The plan aimed at a restructuring of the English football pyramid including changes to the way finances are distributed.
All 20 clubs in the Premier League have unanimously rejected Project Big Picture, which was lobbied intensely by Liverpool, Manchester United, and Rick Parry who leads the English Football League (EFL). This initiative had the potential to comprehensively transform the functioning of English football, the details of which will be elaborated in the following article.
Reportedly, the plan has been in the making for the last three years. However, the finer intricacies of the same were revealed on October 2020.
What is Project Big Picture?
Numerous proposals are tabled under this scheme. Primarily, the number of clubs in the Premier League will be reduced from 20 to 18. 90 clubs will compete in the four tiers of English football, as the three divisions below the Premiership will comprise of 24 teams each. Two outfits will be directly relegated from the top-flight and promoted from the Championship each.
The side that finishes at the 16th spot in the Premier League will be pitted against the third, fourth, and fifth-placed clubs from the second-division in a traditional four-team playoff at the end of the season. The EFL Cup (known as the Carabao Cup) and the season-opening Community Shield will be scrapped. The former will allow teams to have a longer break between otherwise congested fixtures during the season. The latter will ensure that the league season commences in late August, allowing clubs to participate in lucrative overseas pre-season tournaments.
What does it have to offer for the lower-tier clubs?
Several club owners in the lower divisions of English football have suffered financially due the COVID-19 situation. Matches are being played behind closed doors, which have blocked the major revenue influx of such teams. Project Big Picture endorses a one-off relief package of 250 million pounds provided by the Premier League to 72 EFL clubs.
This will enable those clubs financially and become secure on the monetary front in these testing times. Furthermore, another 100 million pounds has been pledged to the Football Association (FA) to deal with the losses that they have suffered in the past few months. According to this plan, the Premier League and the EFL will sell their broadcasting rights together as a package. 25 per cent of the media net revenue from the top-tier will be disbursed down to the EFL, whereas currently the lower tiers receive only four per cent of the same.
How do fans stand to benefit from these deals?
It is suggested that six per cent of Premier League’s gross revenues will be set aside for upgrading and improvement of stadiums of teams across the top four divisions of English football. Furthermore, away tickets have been proposed to be capped at £20 in addition to subsidization of away travel too. Moreover, eight per cent of the total capacity of any stadium will be allocated to the travelling sets of supporters. To bring back the idea of safe standing is also being pondered upon, but it will perhaps be subject to the government’s approval.

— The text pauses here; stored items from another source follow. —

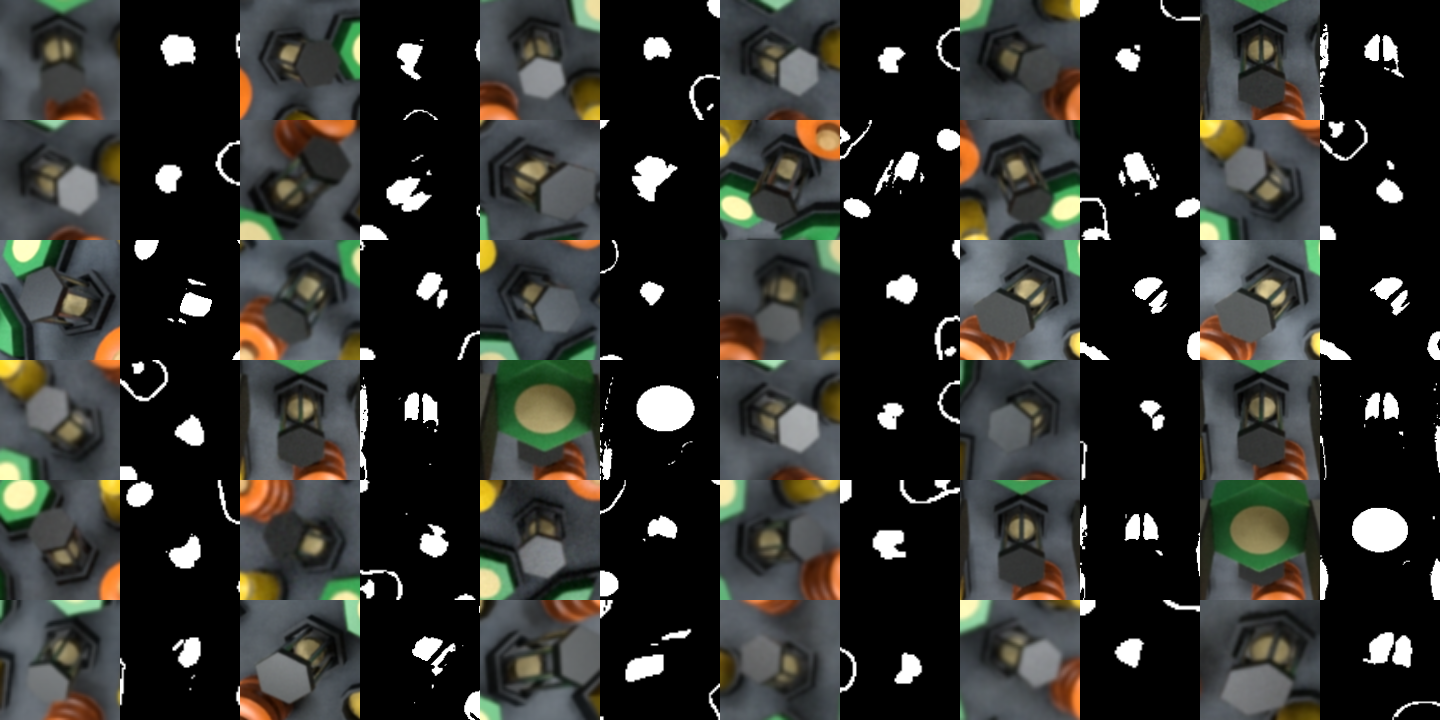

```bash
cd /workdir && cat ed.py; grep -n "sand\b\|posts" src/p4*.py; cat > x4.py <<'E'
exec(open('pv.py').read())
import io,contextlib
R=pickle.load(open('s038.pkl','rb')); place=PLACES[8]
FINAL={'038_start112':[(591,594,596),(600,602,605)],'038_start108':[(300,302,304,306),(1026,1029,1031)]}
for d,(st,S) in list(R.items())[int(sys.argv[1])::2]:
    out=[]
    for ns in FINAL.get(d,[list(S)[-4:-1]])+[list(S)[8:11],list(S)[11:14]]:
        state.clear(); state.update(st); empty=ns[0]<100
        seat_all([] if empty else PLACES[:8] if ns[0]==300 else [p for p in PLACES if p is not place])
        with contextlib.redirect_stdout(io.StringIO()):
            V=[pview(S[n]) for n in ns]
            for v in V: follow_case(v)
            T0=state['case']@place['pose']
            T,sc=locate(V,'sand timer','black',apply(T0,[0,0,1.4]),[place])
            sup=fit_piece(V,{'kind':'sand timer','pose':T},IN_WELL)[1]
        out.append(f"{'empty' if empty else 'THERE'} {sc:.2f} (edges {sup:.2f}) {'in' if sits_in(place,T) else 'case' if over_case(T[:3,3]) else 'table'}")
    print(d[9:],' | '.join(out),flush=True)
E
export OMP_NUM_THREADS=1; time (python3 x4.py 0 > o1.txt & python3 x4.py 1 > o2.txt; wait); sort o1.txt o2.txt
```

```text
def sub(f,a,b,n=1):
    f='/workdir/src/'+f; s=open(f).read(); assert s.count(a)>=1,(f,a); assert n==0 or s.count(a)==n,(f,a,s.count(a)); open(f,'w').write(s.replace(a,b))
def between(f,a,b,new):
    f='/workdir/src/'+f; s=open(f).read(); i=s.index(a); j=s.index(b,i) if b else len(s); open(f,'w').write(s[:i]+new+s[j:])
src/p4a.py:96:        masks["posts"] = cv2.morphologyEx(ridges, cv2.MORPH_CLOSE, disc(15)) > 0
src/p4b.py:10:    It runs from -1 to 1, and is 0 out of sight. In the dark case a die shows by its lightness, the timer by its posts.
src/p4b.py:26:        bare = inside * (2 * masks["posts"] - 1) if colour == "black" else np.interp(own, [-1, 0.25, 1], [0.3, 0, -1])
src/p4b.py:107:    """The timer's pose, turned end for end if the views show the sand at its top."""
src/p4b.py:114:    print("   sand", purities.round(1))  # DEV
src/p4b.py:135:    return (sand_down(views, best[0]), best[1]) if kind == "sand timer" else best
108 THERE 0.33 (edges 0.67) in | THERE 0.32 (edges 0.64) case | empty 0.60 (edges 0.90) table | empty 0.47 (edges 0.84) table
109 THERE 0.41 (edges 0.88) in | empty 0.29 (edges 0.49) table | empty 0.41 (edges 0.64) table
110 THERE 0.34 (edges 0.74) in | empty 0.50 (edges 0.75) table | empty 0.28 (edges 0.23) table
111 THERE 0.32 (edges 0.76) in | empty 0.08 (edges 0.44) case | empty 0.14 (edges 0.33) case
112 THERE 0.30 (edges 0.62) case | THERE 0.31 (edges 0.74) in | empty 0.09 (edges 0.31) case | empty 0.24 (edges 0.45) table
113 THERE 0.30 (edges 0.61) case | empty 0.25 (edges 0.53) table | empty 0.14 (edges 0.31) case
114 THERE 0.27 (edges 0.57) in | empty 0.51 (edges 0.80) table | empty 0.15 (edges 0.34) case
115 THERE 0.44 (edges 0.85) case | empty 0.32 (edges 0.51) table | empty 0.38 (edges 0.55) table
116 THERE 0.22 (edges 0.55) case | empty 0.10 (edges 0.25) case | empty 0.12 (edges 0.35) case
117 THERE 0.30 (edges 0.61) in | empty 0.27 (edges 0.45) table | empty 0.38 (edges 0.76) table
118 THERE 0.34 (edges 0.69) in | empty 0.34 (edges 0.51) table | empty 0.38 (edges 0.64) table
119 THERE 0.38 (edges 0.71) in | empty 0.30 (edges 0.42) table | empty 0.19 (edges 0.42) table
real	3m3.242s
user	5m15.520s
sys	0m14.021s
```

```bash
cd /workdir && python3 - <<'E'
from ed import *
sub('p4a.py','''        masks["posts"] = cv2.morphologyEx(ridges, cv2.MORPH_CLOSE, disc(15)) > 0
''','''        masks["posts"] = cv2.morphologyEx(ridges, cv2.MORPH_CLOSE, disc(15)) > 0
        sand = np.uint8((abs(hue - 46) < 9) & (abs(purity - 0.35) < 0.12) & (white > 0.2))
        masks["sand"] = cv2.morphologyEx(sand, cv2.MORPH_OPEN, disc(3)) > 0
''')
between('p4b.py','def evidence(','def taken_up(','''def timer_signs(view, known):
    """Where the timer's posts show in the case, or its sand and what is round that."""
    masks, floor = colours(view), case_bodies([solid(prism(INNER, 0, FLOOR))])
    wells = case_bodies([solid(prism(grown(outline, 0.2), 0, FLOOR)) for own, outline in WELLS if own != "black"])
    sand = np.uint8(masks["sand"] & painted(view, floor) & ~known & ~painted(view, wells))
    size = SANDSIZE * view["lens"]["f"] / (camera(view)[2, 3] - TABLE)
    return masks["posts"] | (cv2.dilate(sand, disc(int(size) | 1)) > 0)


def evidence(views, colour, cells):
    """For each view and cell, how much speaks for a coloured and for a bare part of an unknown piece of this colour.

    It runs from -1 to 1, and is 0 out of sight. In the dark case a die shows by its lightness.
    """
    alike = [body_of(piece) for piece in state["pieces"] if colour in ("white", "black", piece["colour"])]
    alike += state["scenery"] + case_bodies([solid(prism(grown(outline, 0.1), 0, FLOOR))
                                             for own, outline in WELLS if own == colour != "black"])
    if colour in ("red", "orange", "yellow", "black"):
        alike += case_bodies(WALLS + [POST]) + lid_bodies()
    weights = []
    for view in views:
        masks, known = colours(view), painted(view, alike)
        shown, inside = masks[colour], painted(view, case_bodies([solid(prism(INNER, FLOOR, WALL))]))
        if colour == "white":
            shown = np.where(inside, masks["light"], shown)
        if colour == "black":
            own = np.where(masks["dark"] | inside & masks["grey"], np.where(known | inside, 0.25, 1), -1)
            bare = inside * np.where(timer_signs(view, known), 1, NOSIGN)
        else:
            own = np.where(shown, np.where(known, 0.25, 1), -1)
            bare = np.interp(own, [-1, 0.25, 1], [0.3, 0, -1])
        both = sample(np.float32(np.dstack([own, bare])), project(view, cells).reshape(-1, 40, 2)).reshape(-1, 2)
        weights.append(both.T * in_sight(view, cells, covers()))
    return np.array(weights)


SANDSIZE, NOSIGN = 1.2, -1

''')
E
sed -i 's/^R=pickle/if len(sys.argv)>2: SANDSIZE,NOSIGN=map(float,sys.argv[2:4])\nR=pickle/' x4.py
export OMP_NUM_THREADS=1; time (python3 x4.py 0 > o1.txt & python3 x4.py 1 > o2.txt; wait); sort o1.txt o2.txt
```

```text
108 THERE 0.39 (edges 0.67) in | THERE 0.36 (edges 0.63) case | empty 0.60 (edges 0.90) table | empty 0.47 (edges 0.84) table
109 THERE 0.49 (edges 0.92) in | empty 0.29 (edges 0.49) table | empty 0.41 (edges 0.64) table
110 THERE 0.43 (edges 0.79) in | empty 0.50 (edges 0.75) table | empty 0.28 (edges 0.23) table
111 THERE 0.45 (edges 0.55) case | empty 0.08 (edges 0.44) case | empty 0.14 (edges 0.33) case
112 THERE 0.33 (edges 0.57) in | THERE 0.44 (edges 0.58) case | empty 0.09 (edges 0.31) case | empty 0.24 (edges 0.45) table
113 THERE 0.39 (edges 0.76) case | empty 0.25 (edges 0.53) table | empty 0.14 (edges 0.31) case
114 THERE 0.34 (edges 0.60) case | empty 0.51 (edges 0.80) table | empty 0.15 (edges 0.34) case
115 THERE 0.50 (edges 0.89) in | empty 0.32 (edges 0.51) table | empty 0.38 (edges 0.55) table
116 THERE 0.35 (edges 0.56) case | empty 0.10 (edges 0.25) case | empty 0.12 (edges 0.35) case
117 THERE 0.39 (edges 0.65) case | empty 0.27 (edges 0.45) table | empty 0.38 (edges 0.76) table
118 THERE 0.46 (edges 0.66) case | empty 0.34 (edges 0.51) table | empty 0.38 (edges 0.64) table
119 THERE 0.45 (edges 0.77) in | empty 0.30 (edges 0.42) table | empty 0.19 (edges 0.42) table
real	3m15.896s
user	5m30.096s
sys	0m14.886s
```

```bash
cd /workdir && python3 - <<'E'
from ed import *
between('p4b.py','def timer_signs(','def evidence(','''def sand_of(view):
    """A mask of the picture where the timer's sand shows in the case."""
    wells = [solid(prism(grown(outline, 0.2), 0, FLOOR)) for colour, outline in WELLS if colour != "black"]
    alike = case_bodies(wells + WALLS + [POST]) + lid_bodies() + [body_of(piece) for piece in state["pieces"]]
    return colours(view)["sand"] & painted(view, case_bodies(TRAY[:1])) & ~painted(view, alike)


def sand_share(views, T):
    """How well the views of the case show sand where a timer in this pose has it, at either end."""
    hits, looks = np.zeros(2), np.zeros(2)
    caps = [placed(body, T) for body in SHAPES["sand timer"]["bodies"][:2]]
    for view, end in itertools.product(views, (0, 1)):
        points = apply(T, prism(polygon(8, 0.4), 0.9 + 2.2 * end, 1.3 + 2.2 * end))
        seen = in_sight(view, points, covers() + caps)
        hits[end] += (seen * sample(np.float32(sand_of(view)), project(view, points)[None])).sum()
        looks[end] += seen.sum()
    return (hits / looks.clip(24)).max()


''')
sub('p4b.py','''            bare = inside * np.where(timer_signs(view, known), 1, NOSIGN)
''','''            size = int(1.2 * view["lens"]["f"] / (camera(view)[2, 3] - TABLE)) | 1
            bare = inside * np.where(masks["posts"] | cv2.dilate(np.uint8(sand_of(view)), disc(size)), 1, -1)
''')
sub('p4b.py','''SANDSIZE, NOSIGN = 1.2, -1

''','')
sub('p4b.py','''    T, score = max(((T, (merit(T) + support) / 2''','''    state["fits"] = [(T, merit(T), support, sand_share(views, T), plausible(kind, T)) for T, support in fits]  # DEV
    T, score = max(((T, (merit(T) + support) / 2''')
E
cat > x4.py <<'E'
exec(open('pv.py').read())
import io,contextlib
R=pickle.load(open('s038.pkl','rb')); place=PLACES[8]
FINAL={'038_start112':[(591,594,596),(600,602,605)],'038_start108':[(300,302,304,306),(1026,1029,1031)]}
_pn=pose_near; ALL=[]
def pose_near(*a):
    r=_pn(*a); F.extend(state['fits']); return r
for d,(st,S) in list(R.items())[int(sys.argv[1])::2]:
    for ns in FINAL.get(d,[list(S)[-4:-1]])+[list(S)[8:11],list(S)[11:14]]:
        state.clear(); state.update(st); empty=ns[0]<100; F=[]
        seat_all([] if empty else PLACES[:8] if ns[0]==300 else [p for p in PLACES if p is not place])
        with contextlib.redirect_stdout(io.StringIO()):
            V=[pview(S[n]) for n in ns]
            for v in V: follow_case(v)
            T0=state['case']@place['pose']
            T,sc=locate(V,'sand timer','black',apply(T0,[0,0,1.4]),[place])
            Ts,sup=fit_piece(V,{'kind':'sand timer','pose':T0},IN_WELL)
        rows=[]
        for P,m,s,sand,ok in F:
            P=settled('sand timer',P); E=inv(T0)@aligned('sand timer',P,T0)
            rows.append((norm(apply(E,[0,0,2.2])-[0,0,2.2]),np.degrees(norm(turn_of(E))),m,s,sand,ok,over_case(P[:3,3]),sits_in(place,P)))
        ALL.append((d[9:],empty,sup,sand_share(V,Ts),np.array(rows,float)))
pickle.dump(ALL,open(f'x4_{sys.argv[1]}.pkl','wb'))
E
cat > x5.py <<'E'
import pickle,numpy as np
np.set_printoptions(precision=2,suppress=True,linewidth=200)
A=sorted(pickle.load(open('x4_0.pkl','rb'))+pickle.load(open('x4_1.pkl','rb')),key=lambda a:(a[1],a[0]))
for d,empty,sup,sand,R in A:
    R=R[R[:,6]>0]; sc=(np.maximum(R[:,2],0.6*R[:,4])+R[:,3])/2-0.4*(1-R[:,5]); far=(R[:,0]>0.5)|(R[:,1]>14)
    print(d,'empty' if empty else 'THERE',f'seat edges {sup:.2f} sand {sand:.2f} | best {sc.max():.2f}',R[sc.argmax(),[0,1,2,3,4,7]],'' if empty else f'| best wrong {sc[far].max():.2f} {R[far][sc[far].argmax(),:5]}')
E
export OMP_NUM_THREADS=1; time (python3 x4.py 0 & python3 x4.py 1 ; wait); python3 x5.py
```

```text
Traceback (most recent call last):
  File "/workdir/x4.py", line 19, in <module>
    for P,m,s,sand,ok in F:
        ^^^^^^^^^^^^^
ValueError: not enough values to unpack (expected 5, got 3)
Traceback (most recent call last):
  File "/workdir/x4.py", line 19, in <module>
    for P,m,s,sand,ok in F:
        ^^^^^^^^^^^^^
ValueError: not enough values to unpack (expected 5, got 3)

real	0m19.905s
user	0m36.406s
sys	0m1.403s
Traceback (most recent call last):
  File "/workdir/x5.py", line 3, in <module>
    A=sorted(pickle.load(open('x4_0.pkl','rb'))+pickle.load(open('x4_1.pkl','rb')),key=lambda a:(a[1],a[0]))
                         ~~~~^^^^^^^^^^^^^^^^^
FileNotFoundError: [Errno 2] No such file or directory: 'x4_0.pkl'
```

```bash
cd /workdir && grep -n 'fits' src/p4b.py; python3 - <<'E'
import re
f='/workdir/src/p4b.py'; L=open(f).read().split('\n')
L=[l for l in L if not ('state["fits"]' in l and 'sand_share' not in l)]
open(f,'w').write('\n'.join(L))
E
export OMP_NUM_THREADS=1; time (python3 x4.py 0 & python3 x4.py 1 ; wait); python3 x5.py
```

What do the prominent clubs gain from this overhaul?
The whole revamp apparently aims to present greater control and influence to the big-six clubs of the Premier League. As of now, there is a ‘one club, one vote’ policy in place. Any major reform in the league can take place only after the approval of 14 out of the 20 clubs in the Premiership. Liverpool, Manchester United, Tottenham Hotspur, Arsenal, Chelsea, Manchester City, Southampton, West Ham United, and Everton are the current longest-serving clubs in the top-flight. Project Big Picture attempts to provide them special voting rights. According to Reuters, such a move will enable these clubs to veto any ownership change of any outfit, approve broadcast and media rights deals, elect or remove the chief executive and make many more such key decisions.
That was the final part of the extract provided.